If you have more than one user account on a Linux system, you do not need to log out and back again to switch impersonations. There are special shell commands that allow you to access files and execute programs as other users, provided you know their user names and passwords. Thanks to this mechanism, you can spend most of the time as a user with low-privileges and switch to a higher-privileged account only if you need to.
The advantage of running as a non-privileged user is that any mistakes you happen to make are very unlikely to damage the system. System-critical components can only be altered by the root user.
File permissions
Each file belongs to one of the users — that is, each file has an owner. Additionally, a file can be assigned to a group of users, but the owner must be a member of that group. Each file has three kinds of permissions: read, write and execute. These permissions can be assigned to three kinds of owner relations: owner, group and other. Other includes all users who are not the owner of the file and do not belong to the group which owns the file. Only the file owner or the superuser (root) can change the permissions or ownership of a file.

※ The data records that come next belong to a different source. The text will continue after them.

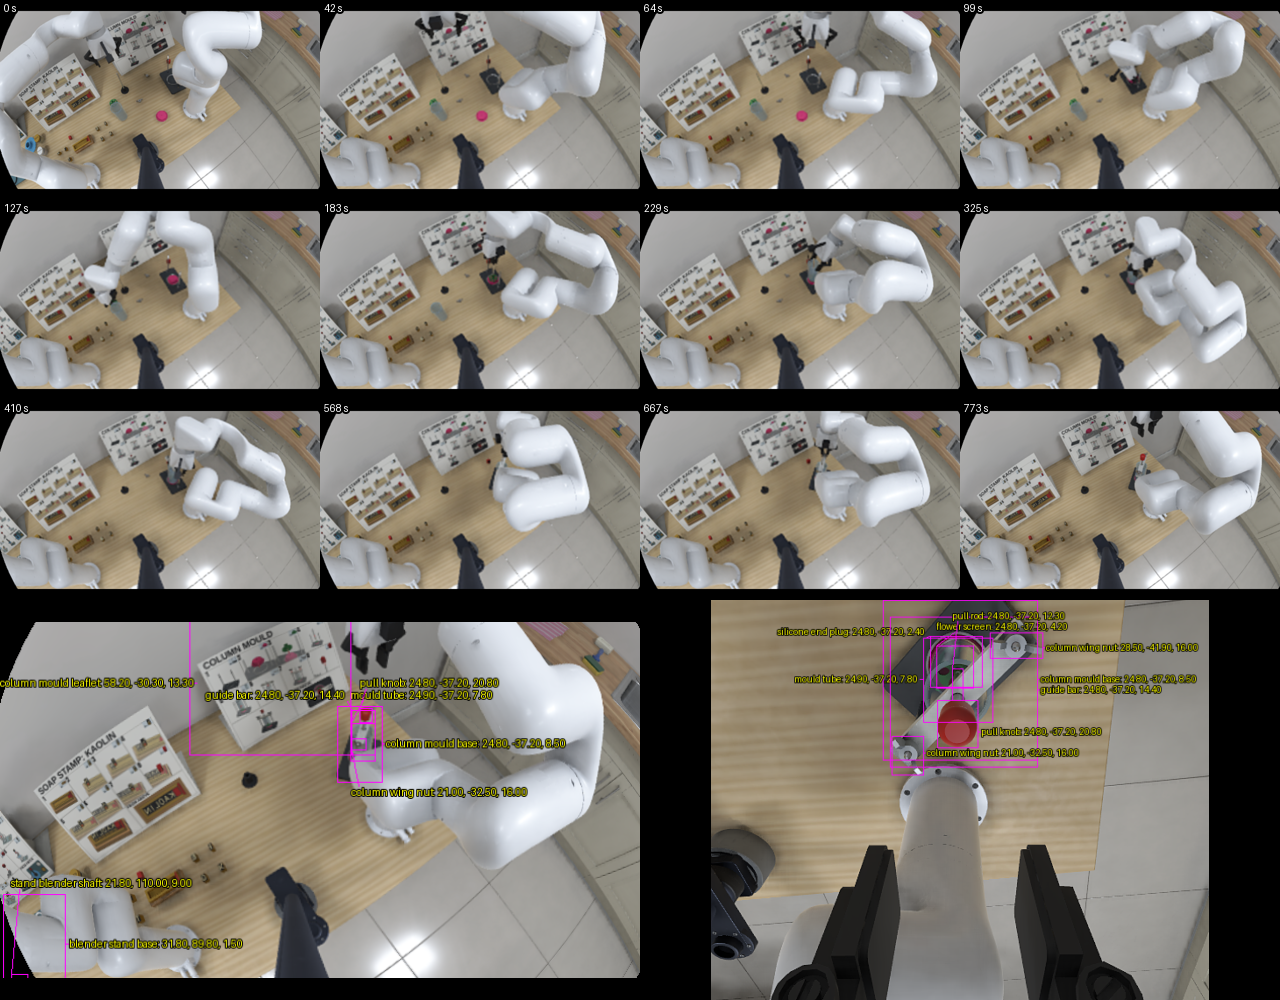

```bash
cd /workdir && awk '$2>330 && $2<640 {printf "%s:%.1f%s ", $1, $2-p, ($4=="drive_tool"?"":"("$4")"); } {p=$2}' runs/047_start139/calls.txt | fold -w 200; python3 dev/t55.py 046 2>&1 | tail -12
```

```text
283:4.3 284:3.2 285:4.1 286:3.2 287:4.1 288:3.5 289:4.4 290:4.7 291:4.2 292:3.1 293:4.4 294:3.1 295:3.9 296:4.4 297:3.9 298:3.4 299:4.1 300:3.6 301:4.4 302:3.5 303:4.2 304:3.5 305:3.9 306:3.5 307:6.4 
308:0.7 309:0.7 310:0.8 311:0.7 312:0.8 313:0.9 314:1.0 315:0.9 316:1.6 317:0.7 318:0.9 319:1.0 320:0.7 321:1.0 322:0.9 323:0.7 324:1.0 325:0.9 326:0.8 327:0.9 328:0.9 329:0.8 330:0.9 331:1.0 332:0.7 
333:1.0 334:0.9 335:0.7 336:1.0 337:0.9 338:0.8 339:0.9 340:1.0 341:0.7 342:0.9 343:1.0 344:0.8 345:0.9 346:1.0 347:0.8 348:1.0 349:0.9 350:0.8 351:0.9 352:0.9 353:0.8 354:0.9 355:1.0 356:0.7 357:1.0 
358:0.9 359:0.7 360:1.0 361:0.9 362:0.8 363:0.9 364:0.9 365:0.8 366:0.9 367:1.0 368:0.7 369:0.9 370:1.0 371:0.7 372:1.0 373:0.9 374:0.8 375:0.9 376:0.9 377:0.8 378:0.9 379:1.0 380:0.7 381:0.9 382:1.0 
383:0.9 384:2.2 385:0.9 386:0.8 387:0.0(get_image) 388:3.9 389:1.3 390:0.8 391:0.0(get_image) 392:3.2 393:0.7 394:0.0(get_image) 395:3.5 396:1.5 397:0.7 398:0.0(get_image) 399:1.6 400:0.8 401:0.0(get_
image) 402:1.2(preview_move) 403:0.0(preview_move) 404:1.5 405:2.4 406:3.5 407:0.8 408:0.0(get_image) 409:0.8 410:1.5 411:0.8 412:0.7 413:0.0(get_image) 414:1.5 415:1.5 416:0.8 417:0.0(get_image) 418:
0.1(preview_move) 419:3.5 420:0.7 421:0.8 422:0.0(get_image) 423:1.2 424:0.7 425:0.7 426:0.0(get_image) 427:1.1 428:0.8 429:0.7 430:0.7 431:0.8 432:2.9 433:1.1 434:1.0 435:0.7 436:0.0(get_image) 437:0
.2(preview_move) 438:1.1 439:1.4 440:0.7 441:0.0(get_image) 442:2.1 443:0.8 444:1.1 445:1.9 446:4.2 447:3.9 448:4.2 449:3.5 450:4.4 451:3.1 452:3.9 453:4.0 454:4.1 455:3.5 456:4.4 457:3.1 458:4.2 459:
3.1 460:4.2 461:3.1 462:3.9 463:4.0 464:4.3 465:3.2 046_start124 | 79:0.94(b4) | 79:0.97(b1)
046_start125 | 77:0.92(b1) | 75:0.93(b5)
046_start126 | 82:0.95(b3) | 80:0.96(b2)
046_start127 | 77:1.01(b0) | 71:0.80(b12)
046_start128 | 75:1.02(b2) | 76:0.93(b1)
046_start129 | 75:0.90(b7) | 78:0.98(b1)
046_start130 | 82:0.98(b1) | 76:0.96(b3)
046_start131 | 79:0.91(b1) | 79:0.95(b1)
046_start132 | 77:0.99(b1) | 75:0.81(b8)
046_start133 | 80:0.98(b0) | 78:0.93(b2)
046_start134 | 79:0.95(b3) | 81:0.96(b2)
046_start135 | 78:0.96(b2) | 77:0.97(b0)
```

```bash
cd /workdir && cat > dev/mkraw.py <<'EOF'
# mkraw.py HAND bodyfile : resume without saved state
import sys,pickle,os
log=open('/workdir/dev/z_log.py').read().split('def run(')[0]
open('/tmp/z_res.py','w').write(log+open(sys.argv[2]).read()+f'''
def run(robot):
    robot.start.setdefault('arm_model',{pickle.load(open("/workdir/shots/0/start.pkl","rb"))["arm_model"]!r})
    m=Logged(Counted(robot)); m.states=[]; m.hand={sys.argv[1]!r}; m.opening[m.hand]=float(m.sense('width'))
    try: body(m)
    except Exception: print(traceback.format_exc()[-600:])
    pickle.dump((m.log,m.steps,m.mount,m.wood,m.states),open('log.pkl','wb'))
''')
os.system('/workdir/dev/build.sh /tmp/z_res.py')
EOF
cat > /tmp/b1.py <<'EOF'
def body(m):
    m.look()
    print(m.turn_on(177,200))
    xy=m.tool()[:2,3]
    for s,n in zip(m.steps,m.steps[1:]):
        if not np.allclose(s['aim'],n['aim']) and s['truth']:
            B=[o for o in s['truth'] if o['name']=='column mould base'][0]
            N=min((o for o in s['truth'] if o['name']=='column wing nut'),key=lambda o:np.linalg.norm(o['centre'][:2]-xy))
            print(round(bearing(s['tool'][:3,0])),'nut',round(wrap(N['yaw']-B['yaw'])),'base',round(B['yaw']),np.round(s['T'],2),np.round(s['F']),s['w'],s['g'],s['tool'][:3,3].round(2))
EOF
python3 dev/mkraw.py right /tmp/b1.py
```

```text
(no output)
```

This system allows precise control over who can do what on a given computer. Users can be prevented from modifying system files by removing the “write” permission from them, or from executing certain commands by removing the “execute” permission. Notice that users may be allowed to execute programs but not alter them. This is very important, since most Linux systems include a compiler that allows you to create your own programs.
File permissions are usually given as three octal digits (each from 0 to 7). The digits represent the permissions for, respectively, owner, group and other users. Each digit is the sum of permission codes: 1 for execute, 2 for write and 4 for read. For example, “755” allows everyone to read or execute the file, but only its owner can write it. “400” allows the owner to read the file, and no one else is allowed to do anything. “540” allows the owner to read or execute the file, group members to only read the file and other users to do nothing.
Some important concepts in Linux
How to create a link in Linux?
In your Linux file system, a link is a connection between a file name and the actual data on the disk. There are two main types of links that can be created: “hard” links, and “soft” or symbolic links. Hard links are low-level links which the system uses to create elements of the file system itself, such as files and directories.
A symbolic link is a special file that points to another file or directory, which is called the target. Once created, a symbolic link can be used in place of the target file name. It can have a unique name, and be located in any directory. Multiple symbolic links can even be created to the same target file, allowing the target to be accessed by multiple names.
The symbolic link is a file in its own right, but it does not contain a copy of the target file’s data.
It is similar to a shortcut in Microsoft Windows: if you delete a symbolic link, the target is unaffected. Also, if the target of a symbolic link is deleted, moved, or renamed, the symbolic link is not updated. When this happens, the symbolic link is called “broken” or “orphaned,” and will no longer function as a link.